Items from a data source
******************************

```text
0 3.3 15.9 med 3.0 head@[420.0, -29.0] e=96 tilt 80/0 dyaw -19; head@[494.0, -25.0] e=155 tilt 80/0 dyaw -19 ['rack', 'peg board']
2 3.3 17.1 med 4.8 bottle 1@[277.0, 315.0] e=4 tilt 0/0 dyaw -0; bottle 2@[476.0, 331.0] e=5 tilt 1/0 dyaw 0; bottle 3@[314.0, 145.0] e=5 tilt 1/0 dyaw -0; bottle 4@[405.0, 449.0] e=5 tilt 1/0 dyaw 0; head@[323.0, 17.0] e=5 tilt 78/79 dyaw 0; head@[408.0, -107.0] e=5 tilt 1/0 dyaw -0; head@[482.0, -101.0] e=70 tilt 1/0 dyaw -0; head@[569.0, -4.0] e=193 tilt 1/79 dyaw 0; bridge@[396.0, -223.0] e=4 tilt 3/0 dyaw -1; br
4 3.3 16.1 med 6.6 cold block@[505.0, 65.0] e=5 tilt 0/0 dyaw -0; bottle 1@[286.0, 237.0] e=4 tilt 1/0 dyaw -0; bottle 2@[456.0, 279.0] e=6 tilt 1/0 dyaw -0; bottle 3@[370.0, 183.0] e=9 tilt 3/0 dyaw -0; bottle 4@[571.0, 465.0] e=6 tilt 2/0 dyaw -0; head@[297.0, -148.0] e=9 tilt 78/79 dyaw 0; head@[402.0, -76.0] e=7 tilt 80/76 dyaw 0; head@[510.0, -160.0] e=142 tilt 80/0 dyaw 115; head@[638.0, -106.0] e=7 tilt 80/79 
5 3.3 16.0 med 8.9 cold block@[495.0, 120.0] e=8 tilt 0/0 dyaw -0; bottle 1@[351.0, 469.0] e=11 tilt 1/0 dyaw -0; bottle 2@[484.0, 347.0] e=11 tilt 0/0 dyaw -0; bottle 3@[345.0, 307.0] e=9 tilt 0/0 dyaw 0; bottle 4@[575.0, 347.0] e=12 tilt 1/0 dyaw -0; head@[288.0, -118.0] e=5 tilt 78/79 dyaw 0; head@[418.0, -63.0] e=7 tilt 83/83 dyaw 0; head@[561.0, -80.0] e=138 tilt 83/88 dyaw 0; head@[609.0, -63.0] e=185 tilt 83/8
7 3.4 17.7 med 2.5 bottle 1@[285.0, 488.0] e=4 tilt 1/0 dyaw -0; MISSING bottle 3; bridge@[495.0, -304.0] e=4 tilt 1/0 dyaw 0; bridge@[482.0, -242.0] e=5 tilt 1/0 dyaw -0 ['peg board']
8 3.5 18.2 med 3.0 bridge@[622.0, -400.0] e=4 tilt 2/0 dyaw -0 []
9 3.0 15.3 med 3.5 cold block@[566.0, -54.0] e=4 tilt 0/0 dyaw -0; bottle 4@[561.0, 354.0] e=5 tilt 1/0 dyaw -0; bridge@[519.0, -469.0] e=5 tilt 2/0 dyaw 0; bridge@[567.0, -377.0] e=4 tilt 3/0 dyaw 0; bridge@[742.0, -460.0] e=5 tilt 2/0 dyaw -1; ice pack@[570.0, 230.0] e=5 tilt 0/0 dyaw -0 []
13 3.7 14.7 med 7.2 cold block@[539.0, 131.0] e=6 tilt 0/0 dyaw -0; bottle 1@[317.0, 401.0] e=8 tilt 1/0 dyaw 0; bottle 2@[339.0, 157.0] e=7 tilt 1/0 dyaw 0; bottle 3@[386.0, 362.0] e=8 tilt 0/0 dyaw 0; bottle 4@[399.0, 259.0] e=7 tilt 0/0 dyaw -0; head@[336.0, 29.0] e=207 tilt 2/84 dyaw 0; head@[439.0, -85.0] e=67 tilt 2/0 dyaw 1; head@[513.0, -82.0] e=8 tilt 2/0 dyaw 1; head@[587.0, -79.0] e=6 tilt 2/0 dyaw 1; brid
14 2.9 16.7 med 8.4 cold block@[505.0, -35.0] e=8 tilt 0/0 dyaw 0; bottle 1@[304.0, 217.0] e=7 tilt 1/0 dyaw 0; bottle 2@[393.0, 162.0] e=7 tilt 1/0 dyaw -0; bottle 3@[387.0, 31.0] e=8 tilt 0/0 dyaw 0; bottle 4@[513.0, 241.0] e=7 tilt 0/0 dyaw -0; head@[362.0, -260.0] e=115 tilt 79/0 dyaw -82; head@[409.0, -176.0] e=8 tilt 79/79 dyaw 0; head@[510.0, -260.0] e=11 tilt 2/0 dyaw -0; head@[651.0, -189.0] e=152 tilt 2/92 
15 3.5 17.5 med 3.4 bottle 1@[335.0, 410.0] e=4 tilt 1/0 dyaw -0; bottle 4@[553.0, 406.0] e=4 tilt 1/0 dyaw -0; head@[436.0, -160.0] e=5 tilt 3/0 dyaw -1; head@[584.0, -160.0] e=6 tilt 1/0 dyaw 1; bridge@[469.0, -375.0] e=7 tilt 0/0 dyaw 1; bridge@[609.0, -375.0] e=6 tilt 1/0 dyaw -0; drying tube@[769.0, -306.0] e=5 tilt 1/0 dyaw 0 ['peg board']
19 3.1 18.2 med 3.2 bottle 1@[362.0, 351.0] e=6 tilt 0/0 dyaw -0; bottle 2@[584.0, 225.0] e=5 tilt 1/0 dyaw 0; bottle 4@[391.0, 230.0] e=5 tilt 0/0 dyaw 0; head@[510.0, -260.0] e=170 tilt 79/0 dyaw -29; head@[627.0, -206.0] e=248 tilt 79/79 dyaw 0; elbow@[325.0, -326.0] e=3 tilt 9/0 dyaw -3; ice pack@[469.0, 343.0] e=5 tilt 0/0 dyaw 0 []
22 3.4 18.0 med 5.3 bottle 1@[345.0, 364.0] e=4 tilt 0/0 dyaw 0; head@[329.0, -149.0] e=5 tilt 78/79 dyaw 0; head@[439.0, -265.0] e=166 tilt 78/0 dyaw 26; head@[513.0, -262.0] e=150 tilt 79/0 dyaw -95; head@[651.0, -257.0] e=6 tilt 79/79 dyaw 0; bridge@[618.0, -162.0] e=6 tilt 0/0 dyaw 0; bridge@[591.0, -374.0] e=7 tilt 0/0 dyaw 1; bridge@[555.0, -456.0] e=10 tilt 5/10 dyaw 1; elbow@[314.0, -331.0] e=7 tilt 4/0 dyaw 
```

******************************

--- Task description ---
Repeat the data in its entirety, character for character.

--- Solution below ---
```text
0 3.3 15.9 med 3.0 head@[420.0, -29.0] e=96 tilt 80/0 dyaw -19; head@[494.0, -25.0] e=155 tilt 80/0 dyaw -19 ['rack', 'peg board']
2 3.3 17.1 med 4.8 bottle 1@[277.0, 315.0] e=4 tilt 0/0 dyaw -0; bottle 2@[476.0, 331.0] e=5 tilt 1/0 dyaw 0; bottle 3@[314.0, 145.0] e=5 tilt 1/0 dyaw -0; bottle 4@[405.0, 449.0] e=5 tilt 1/0 dyaw 0; head@[323.0, 17.0] e=5 tilt 78/79 dyaw 0; head@[408.0, -107.0] e=5 tilt 1/0 dyaw -0; head@[482.0, -101.0] e=70 tilt 1/0 dyaw -0; head@[569.0, -4.0] e=193 tilt 1/79 dyaw 0; bridge@[396.0, -223.0] e=4 tilt 3/0 dyaw -1; br
4 3.3 16.1 med 6.6 cold block@[505.0, 65.0] e=5 tilt 0/0 dyaw -0; bottle 1@[286.0, 237.0] e=4 tilt 1/0 dyaw -0; bottle 2@[456.0, 279.0] e=6 tilt 1/0 dyaw -0; bottle 3@[370.0, 183.0] e=9 tilt 3/0 dyaw -0; bottle 4@[571.0, 465.0] e=6 tilt 2/0 dyaw -0; head@[297.0, -148.0] e=9 tilt 78/79 dyaw 0; head@[402.0, -76.0] e=7 tilt 80/76 dyaw 0; head@[510.0, -160.0] e=142 tilt 80/0 dyaw 115; head@[638.0, -106.0] e=7 tilt 80/79 
5 3.3 16.0 med 8.9 cold block@[495.0, 120.0] e=8 tilt 0/0 dyaw -0; bottle 1@[351.0, 469.0] e=11 tilt 1/0 dyaw -0; bottle 2@[484.0, 347.0] e=11 tilt 0/0 dyaw -0; bottle 3@[345.0, 307.0] e=9 tilt 0/0 dyaw 0; bottle 4@[575.0, 347.0] e=12 tilt 1/0 dyaw -0; head@[288.0, -118.0] e=5 tilt 78/79 dyaw 0; head@[418.0, -63.0] e=7 tilt 83/83 dyaw 0; head@[561.0, -80.0] e=138 tilt 83/88 dyaw 0; head@[609.0, -63.0] e=185 tilt 83/8
7 3.4 17.7 med 2.5 bottle 1@[285.0, 488.0] e=4 tilt 1/0 dyaw -0; MISSING bottle 3; bridge@[495.0, -304.0] e=4 tilt 1/0 dyaw 0; bridge@[482.0, -242.0] e=5 tilt 1/0 dyaw -0 ['peg board']
8 3.5 18.2 med 3.0 bridge@[622.0, -400.0] e=4 tilt 2/0 dyaw -0 []
9 3.0 15.3 med 3.5 cold block@[566.0, -54.0] e=4 tilt 0/0 dyaw -0; bottle 4@[561.0, 354.0] e=5 tilt 1/0 dyaw -0; bridge@[519.0, -469.0] e=5 tilt 2/0 dyaw 0; bridge@[567.0, -377.0] e=4 tilt 3/0 dyaw 0; bridge@[742.0, -460.0] e=5 tilt 2/0 dyaw -1; ice pack@[570.0, 230.0] e=5 tilt 0/0 dyaw -0 []
13 3.7 14.7 med 7.2 cold block@[539.0, 131.0] e=6 tilt 0/0 dyaw -0; bottle 1@[317.0, 401.0] e=8 tilt 1/0 dyaw 0; bottle 2@[339.0, 157.0] e=7 tilt 1/0 dyaw 0; bottle 3@[386.0, 362.0] e=8 tilt 0/0 dyaw 0; bottle 4@[399.0, 259.0] e=7 tilt 0/0 dyaw -0; head@[336.0, 29.0] e=207 tilt 2/84 dyaw 0; head@[439.0, -85.0] e=67 tilt 2/0 dyaw 1; head@[513.0, -82.0] e=8 tilt 2/0 dyaw 1; head@[587.0, -79.0] e=6 tilt 2/0 dyaw 1; brid
14 2.9 16.7 med 8.4 cold block@[505.0, -35.0] e=8 tilt 0/0 dyaw 0; bottle 1@[304.0, 217.0] e=7 tilt 1/0 dyaw 0; bottle 2@[393.0, 162.0] e=7 tilt 1/0 dyaw -0; bottle 3@[387.0, 31.0] e=8 tilt 0/0 dyaw 0; bottle 4@[513.0, 241.0] e=7 tilt 0/0 dyaw -0; head@[362.0, -260.0] e=115 tilt 79/0 dyaw -82; head@[409.0, -176.0] e=8 tilt 79/79 dyaw 0; head@[510.0, -260.0] e=11 tilt 2/0 dyaw -0; head@[651.0, -189.0] e=152 tilt 2/92 
15 3.5 17.5 med 3.4 bottle 1@[335.0, 410.0] e=4 tilt 1/0 dyaw -0; bottle 4@[553.0, 406.0] e=4 tilt 1/0 dyaw -0; head@[436.0, -160.0] e=5 tilt 3/0 dyaw -1; head@[584.0, -160.0] e=6 tilt 1/0 dyaw 1; bridge@[469.0, -375.0] e=7 tilt 0/0 dyaw 1; bridge@[609.0, -375.0] e=6 tilt 1/0 dyaw -0; drying tube@[769.0, -306.0] e=5 tilt 1/0 dyaw 0 ['peg board']
19 3.1 18.2 med 3.2 bottle 1@[362.0, 351.0] e=6 tilt 0/0 dyaw -0; bottle 2@[584.0, 225.0] e=5 tilt 1/0 dyaw 0; bottle 4@[391.0, 230.0] e=5 tilt 0/0 dyaw 0; head@[510.0, -260.0] e=170 tilt 79/0 dyaw -29; head@[627.0, -206.0] e=248 tilt 79/79 dyaw 0; elbow@[325.0, -326.0] e=3 tilt 9/0 dyaw -3; ice pack@[469.0, 343.0] e=5 tilt 0/0 dyaw 0 []
22 3.4 18.0 med 5.3 bottle 1@[345.0, 364.0] e=4 tilt 0/0 dyaw 0; head@[329.0, -149.0] e=5 tilt 78/79 dyaw 0; head@[439.0, -265.0] e=166 tilt 78/0 dyaw 26; head@[513.0, -262.0] e=150 tilt 79/0 dyaw -95; head@[651.0, -257.0] e=6 tilt 79/79 dyaw 0; bridge@[618.0, -162.0] e=6 tilt 0/0 dyaw 0; bridge@[591.0, -374.0] e=7 tilt 0/0 dyaw 1; bridge@[555.0, -456.0] e=10 tilt 5/10 dyaw 1; elbow@[314.0, -331.0] e=7 tilt 4/0 dyaw 
```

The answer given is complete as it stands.